O
FENÔMENO DATRANSFERÊNCIA
O
primeiro momento do conceito de transferência em Freud (1905) e o texto
“Dinâmica da transferência” (1912). Veremos outro texto importante de Freud
sobre este conceito, o “Recordar, repetir e elaborar” (1914).
Neste
texto em questão, Freud ressalta o caráter de repetição presente no fenômeno
transferencial, afirmando:
(...) o paciente não
recorda coisa alguma do que esqueceu e recalcou, mas expressão pela atuação ou
atua-o (acts it out). Ele o reproduz não como lembrança, mas como ação;
repete-o, sem, naturalmente, saber que o está repetindo. (Freud, 1914, p. 165).
Sendo
assim, Freud demonstra claramente o caráter de repetição presente no fenômeno
da transferência. Ao invés de recordar, de associar, o paciente age, sem saber
o que faz ou porque faz. Desta forma, o repetir em ato do clichê estereotípico
com o analista constitui uma resistência ao trabalho da análise, porque o
objetivo da mesma é colocar o sujeito para falar, elaborando suas questões
relacionadas a representações e fantasias inconscientes.

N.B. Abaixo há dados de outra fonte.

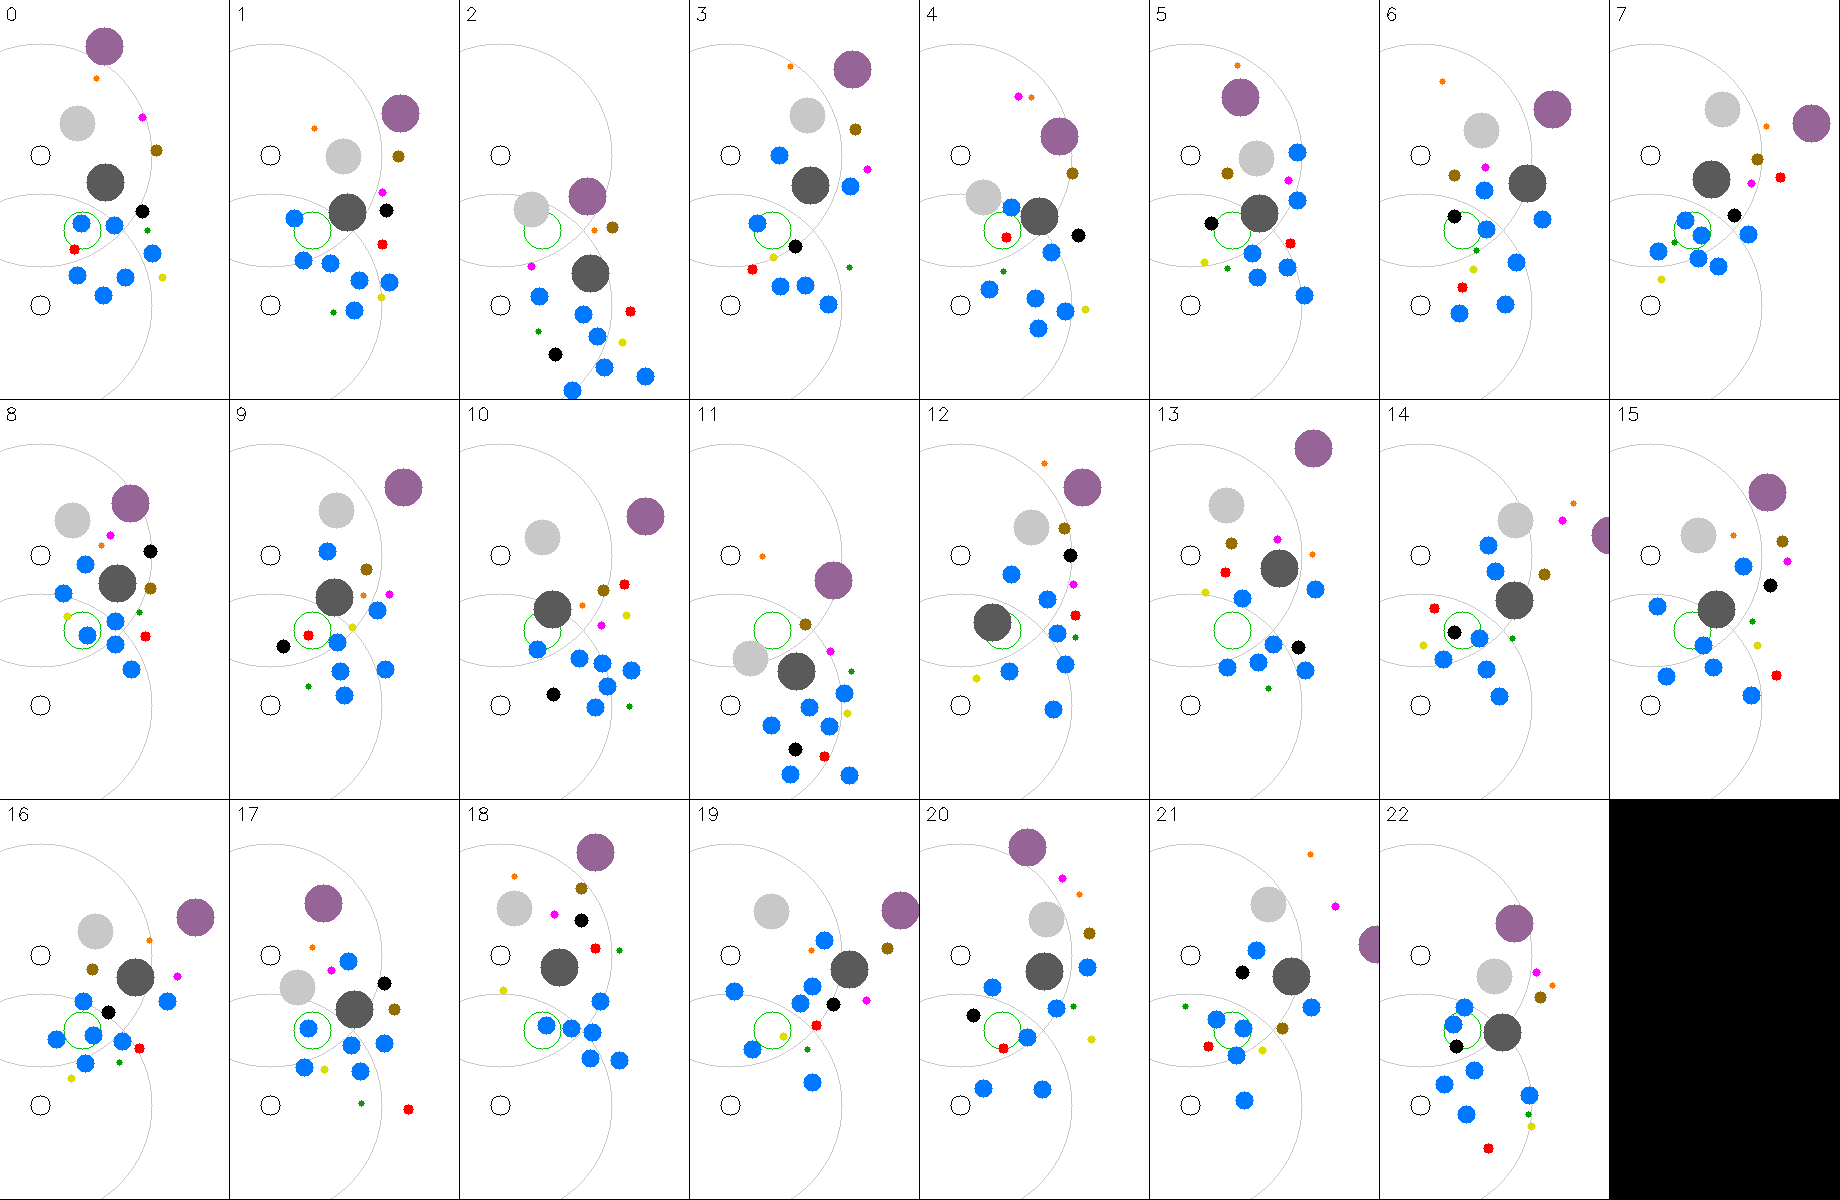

Quando não fala e age,
o paciente resiste ao trabalho da análise, à regra fundamental da mesma: a
livre associação.
Com
relação à repetição, Freud afirma que o é repetido pelo paciente são idéias
recalcadas e fantasias, moções, nexos de pensamento. Estes últimos constituem
algo que não pode ser esquecido porque nunca foi consciente; demonstram que o
Inconsciente é maior que o recalcado.
Essa
repetição em ato, Freud chama de compulsão à repetição, expressão que será
usada por ele, em 1920, para falar daquilo que se situa além do princípio do
prazer – a pulsão de morte. Sendo assim, já podemos ver indícios do que Freud
vai teorizar mais tarde, neste texto “Além do princípio do prazer”, onde a
transferência é mencionada e estudada como um fenômeno clínico que apresenta um
viés de pulsão de morte, explicação freudiana para a resistência do paciente em
análise com relação ao tratamento.
O
que o paciente repete? Pergunta-se Freud, neste texto de 1914. Diz ele: o
paciente repete tudo – suas inibições, atitudes, traços patológicos, etc - o
que já avançou a partir das fontes do recalcado para a sua personalidade
manifesta. “Repete também todos os seus sintomas, no decurso do tratamento” (p.
167).
A
partir dessa afirmação, entramos no conceito de neurose de transferência, uma
neurose artificial, provocada pela situação analítica, em torno da qual tendem
a se organizar as manifestações da transferência. É uma nova edição da neurose
clínica, que se constitui a partir da relação do paciente com seu analista, e a
sua elucidação leva à consideração da neurose infantil.
A transferência cria, assim, uma região intermediária entre a
doença e a vida real, através da qual a transição de uma para outra é efetuada.
A nova condição assumiu todas as características da doença, mas representa uma
doença artificial, que é, em todos os pontos, acessível a nossa intervenção.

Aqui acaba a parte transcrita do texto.